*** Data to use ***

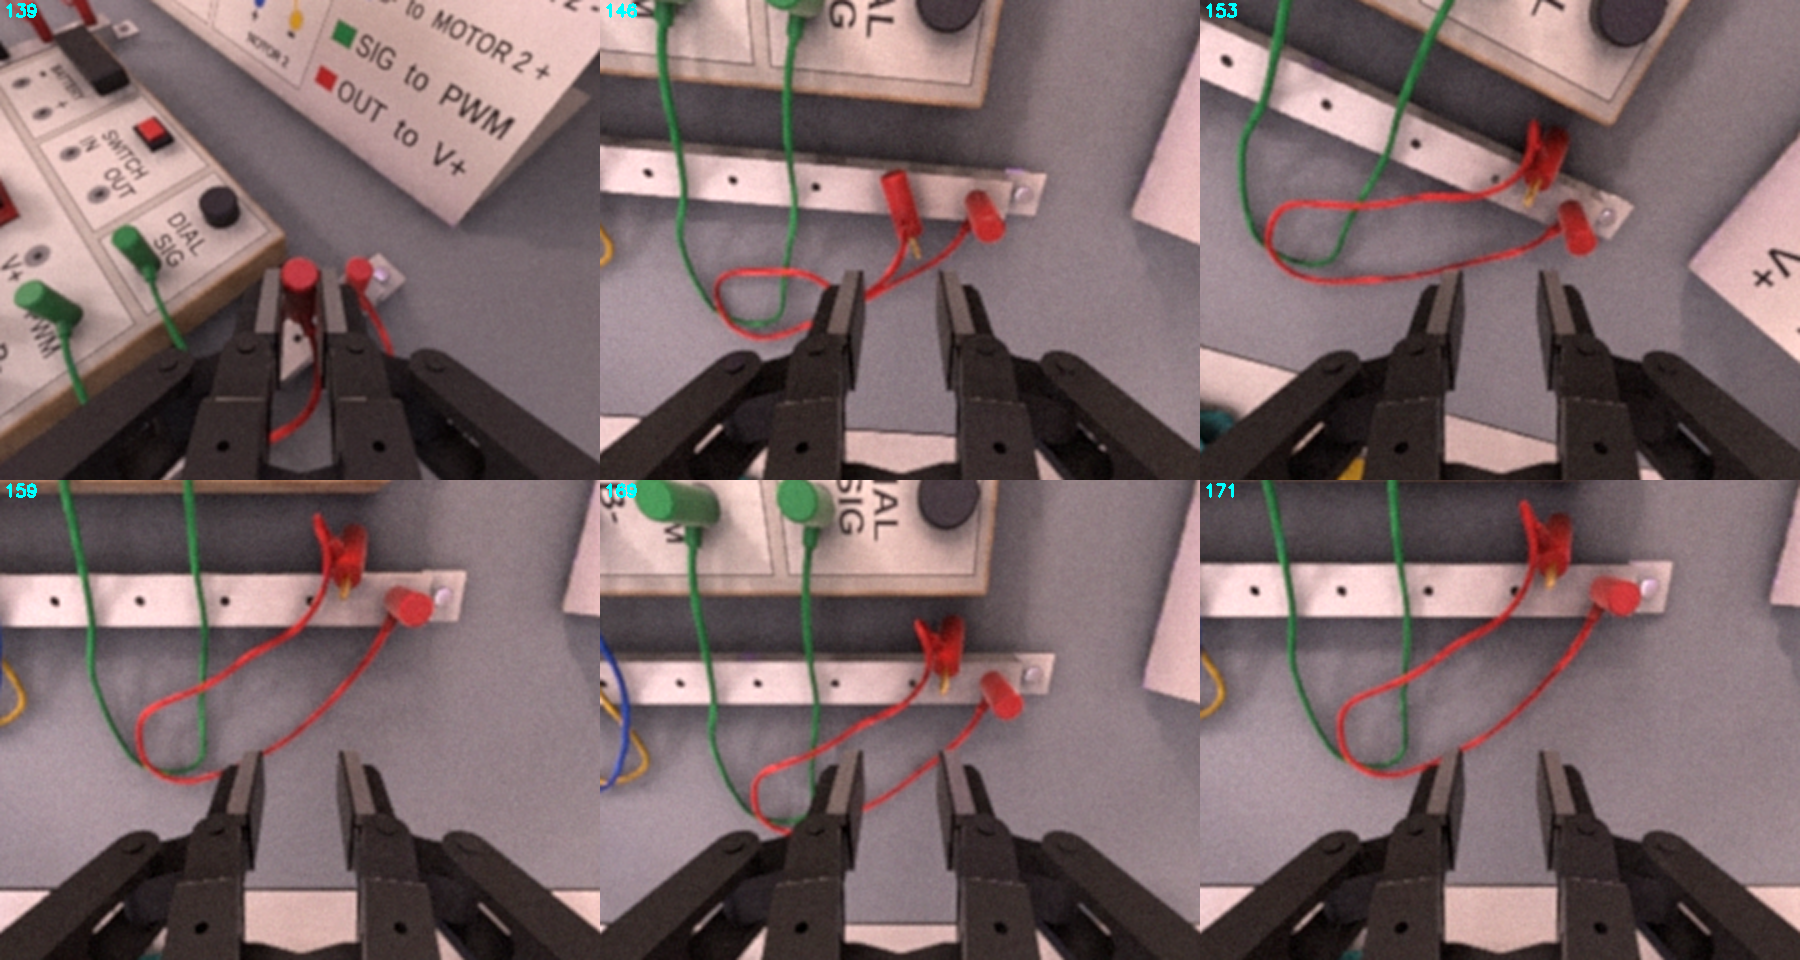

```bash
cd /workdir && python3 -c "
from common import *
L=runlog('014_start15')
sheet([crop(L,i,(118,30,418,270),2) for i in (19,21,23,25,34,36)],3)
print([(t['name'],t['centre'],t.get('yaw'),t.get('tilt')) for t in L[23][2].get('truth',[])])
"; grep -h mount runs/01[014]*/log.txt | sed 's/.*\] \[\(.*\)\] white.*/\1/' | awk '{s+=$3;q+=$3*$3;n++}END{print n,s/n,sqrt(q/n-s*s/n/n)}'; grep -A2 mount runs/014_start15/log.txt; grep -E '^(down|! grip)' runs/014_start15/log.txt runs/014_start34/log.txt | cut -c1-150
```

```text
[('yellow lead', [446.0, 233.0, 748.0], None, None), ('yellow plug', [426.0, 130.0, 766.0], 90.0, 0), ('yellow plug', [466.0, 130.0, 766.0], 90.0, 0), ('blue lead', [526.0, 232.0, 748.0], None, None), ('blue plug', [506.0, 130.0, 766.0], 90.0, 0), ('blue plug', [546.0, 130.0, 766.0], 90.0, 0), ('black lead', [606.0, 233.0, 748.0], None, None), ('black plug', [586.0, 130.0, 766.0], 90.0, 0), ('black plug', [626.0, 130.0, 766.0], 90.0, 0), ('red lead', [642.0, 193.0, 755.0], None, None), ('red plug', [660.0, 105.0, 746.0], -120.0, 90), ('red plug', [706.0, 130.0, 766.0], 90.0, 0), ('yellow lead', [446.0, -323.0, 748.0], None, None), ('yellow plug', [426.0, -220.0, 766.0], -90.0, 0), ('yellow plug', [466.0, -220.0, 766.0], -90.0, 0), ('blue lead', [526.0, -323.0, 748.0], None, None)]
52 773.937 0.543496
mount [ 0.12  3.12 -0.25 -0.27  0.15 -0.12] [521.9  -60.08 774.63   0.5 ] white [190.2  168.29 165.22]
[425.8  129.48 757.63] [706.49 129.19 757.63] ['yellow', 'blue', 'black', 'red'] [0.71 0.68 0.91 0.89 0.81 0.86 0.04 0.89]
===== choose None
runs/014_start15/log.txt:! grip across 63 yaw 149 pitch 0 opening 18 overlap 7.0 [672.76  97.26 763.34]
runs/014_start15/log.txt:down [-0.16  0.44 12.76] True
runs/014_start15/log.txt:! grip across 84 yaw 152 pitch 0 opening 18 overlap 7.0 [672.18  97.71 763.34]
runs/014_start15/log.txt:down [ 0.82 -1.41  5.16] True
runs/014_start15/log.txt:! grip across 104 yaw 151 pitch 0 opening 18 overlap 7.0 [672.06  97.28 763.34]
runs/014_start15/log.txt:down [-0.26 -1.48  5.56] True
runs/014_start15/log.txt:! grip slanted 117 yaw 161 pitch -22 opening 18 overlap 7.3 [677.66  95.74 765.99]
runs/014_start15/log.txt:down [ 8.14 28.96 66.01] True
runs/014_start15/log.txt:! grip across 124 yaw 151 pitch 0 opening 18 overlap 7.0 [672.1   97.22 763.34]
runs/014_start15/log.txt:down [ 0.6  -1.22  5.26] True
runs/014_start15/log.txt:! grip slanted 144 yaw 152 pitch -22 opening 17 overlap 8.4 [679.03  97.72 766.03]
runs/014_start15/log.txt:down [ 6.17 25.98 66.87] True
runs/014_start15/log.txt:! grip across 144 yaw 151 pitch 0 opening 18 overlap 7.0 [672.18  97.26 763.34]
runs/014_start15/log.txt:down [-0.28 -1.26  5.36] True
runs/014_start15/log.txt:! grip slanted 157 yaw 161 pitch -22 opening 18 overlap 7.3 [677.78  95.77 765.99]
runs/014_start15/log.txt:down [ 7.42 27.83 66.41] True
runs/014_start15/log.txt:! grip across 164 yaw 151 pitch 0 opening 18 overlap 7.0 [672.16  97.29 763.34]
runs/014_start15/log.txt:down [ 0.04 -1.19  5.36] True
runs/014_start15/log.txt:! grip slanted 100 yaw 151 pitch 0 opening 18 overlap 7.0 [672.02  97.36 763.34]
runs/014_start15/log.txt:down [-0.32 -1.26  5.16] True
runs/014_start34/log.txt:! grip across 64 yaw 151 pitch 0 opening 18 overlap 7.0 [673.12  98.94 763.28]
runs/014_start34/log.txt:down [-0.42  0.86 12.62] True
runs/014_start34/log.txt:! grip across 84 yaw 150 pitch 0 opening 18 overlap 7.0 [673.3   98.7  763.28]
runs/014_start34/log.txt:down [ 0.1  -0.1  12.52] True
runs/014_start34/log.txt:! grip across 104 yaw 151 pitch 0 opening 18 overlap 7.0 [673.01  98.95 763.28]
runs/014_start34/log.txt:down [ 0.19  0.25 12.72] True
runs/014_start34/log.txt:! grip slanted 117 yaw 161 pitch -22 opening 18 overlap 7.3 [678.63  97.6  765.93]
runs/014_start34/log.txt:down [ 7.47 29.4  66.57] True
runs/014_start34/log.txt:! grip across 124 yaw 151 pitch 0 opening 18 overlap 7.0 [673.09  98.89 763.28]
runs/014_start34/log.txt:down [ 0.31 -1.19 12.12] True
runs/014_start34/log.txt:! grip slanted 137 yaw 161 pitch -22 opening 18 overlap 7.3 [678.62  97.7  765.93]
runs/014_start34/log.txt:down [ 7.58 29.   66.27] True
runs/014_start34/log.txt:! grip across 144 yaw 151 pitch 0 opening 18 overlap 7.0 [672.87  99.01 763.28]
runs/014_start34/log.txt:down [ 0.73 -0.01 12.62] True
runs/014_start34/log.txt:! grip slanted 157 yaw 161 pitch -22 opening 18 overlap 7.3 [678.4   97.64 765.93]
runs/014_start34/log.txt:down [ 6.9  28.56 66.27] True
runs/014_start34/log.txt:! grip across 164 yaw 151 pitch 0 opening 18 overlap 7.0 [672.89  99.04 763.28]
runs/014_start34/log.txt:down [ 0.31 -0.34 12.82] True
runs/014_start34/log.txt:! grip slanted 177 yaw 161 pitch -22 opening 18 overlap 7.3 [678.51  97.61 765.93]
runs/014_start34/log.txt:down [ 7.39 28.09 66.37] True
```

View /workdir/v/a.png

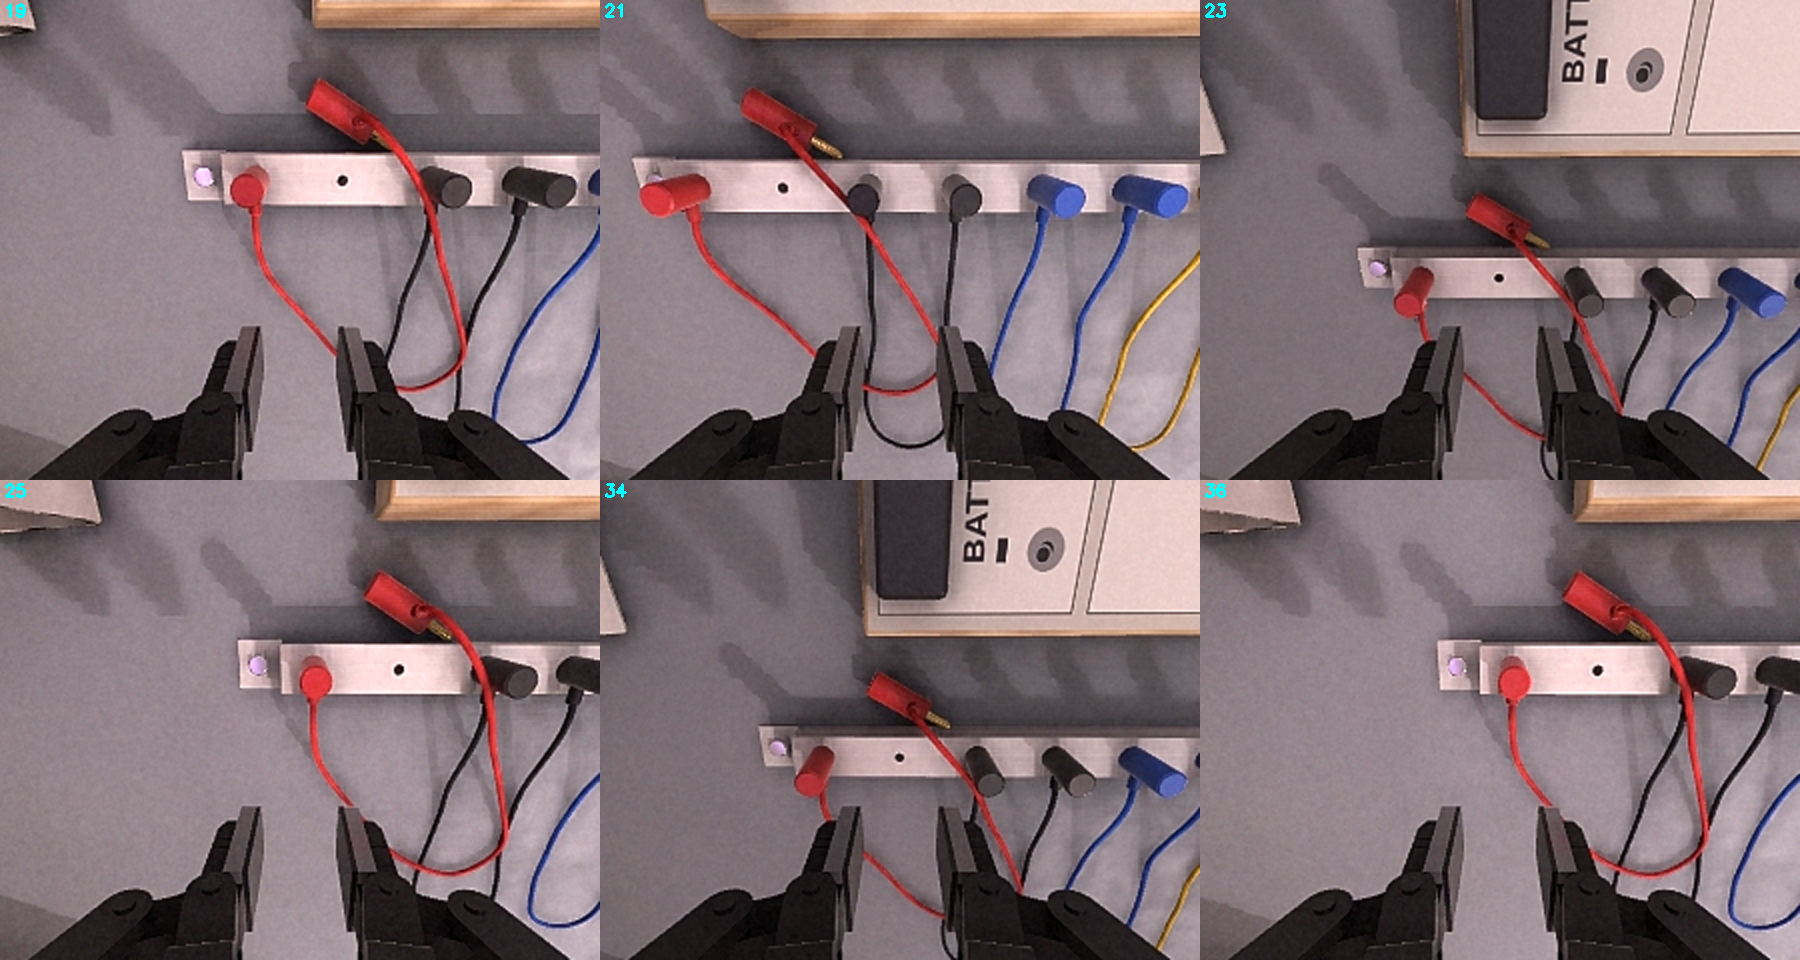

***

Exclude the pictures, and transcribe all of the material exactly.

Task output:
```bash
cd /workdir && python3 -c "
from common import *
L=runlog('014_start15')
sheet([crop(L,i,(118,30,418,270),2) for i in (19,21,23,25,34,36)],3)
print([(t['name'],t['centre'],t.get('yaw'),t.get('tilt')) for t in L[23][2].get('truth',[])])
"; grep -h mount runs/01[014]*/log.txt | sed 's/.*\] \[\(.*\)\] white.*/\1/' | awk '{s+=$3;q+=$3*$3;n++}END{print n,s/n,sqrt(q/n-s*s/n/n)}'; grep -A2 mount runs/014_start15/log.txt; grep -E '^(down|! grip)' runs/014_start15/log.txt runs/014_start34/log.txt | cut -c1-150
```

```text
[('yellow lead', [446.0, 233.0, 748.0], None, None), ('yellow plug', [426.0, 130.0, 766.0], 90.0, 0), ('yellow plug', [466.0, 130.0, 766.0], 90.0, 0), ('blue lead', [526.0, 232.0, 748.0], None, None), ('blue plug', [506.0, 130.0, 766.0], 90.0, 0), ('blue plug', [546.0, 130.0, 766.0], 90.0, 0), ('black lead', [606.0, 233.0, 748.0], None, None), ('black plug', [586.0, 130.0, 766.0], 90.0, 0), ('black plug', [626.0, 130.0, 766.0], 90.0, 0), ('red lead', [642.0, 193.0, 755.0], None, None), ('red plug', [660.0, 105.0, 746.0], -120.0, 90), ('red plug', [706.0, 130.0, 766.0], 90.0, 0), ('yellow lead', [446.0, -323.0, 748.0], None, None), ('yellow plug', [426.0, -220.0, 766.0], -90.0, 0), ('yellow plug', [466.0, -220.0, 766.0], -90.0, 0), ('blue lead', [526.0, -323.0, 748.0], None, None)]
52 773.937 0.543496
mount [ 0.12  3.12 -0.25 -0.27  0.15 -0.12] [521.9  -60.08 774.63   0.5 ] white [190.2  168.29 165.22]
[425.8  129.48 757.63] [706.49 129.19 757.63] ['yellow', 'blue', 'black', 'red'] [0.71 0.68 0.91 0.89 0.81 0.86 0.04 0.89]
===== choose None
runs/014_start15/log.txt:! grip across 63 yaw 149 pitch 0 opening 18 overlap 7.0 [672.76  97.26 763.34]
runs/014_start15/log.txt:down [-0.16  0.44 12.76] True
runs/014_start15/log.txt:! grip across 84 yaw 152 pitch 0 opening 18 overlap 7.0 [672.18  97.71 763.34]
runs/014_start15/log.txt:down [ 0.82 -1.41  5.16] True
runs/014_start15/log.txt:! grip across 104 yaw 151 pitch 0 opening 18 overlap 7.0 [672.06  97.28 763.34]
runs/014_start15/log.txt:down [-0.26 -1.48  5.56] True
runs/014_start15/log.txt:! grip slanted 117 yaw 161 pitch -22 opening 18 overlap 7.3 [677.66  95.74 765.99]
runs/014_start15/log.txt:down [ 8.14 28.96 66.01] True
runs/014_start15/log.txt:! grip across 124 yaw 151 pitch 0 opening 18 overlap 7.0 [672.1   97.22 763.34]
runs/014_start15/log.txt:down [ 0.6  -1.22  5.26] True
runs/014_start15/log.txt:! grip slanted 144 yaw 152 pitch -22 opening 17 overlap 8.4 [679.03  97.72 766.03]
runs/014_start15/log.txt:down [ 6.17 25.98 66.87] True
runs/014_start15/log.txt:! grip across 144 yaw 151 pitch 0 opening 18 overlap 7.0 [672.18  97.26 763.34]
runs/014_start15/log.txt:down [-0.28 -1.26  5.36] True
runs/014_start15/log.txt:! grip slanted 157 yaw 161 pitch -22 opening 18 overlap 7.3 [677.78  95.77 765.99]
runs/014_start15/log.txt:down [ 7.42 27.83 66.41] True
runs/014_start15/log.txt:! grip across 164 yaw 151 pitch 0 opening 18 overlap 7.0 [672.16  97.29 763.34]
runs/014_start15/log.txt:down [ 0.04 -1.19  5.36] True
runs/014_start15/log.txt:! grip slanted 100 yaw 151 pitch 0 opening 18 overlap 7.0 [672.02  97.36 763.34]
runs/014_start15/log.txt:down [-0.32 -1.26  5.16] True
runs/014_start34/log.txt:! grip across 64 yaw 151 pitch 0 opening 18 overlap 7.0 [673.12  98.94 763.28]
runs/014_start34/log.txt:down [-0.42  0.86 12.62] True
runs/014_start34/log.txt:! grip across 84 yaw 150 pitch 0 opening 18 overlap 7.0 [673.3   98.7  763.28]
runs/014_start34/log.txt:down [ 0.1  -0.1  12.52] True
runs/014_start34/log.txt:! grip across 104 yaw 151 pitch 0 opening 18 overlap 7.0 [673.01  98.95 763.28]
runs/014_start34/log.txt:down [ 0.19  0.25 12.72] True
runs/014_start34/log.txt:! grip slanted 117 yaw 161 pitch -22 opening 18 overlap 7.3 [678.63  97.6  765.93]
runs/014_start34/log.txt:down [ 7.47 29.4  66.57] True
runs/014_start34/log.txt:! grip across 124 yaw 151 pitch 0 opening 18 overlap 7.0 [673.09  98.89 763.28]
runs/014_start34/log.txt:down [ 0.31 -1.19 12.12] True
runs/014_start34/log.txt:! grip slanted 137 yaw 161 pitch -22 opening 18 overlap 7.3 [678.62  97.7  765.93]
runs/014_start34/log.txt:down [ 7.58 29.   66.27] True
runs/014_start34/log.txt:! grip across 144 yaw 151 pitch 0 opening 18 overlap 7.0 [672.87  99.01 763.28]
runs/014_start34/log.txt:down [ 0.73 -0.01 12.62] True
runs/014_start34/log.txt:! grip slanted 157 yaw 161 pitch -22 opening 18 overlap 7.3 [678.4   97.64 765.93]
runs/014_start34/log.txt:down [ 6.9  28.56 66.27] True
runs/014_start34/log.txt:! grip across 164 yaw 151 pitch 0 opening 18 overlap 7.0 [672.89  99.04 763.28]
runs/014_start34/log.txt:down [ 0.31 -0.34 12.82] True
runs/014_start34/log.txt:! grip slanted 177 yaw 161 pitch -22 opening 18 overlap 7.3 [678.51  97.61 765.93]
runs/014_start34/log.txt:down [ 7.39 28.09 66.37] True
```

View /workdir/v/a.png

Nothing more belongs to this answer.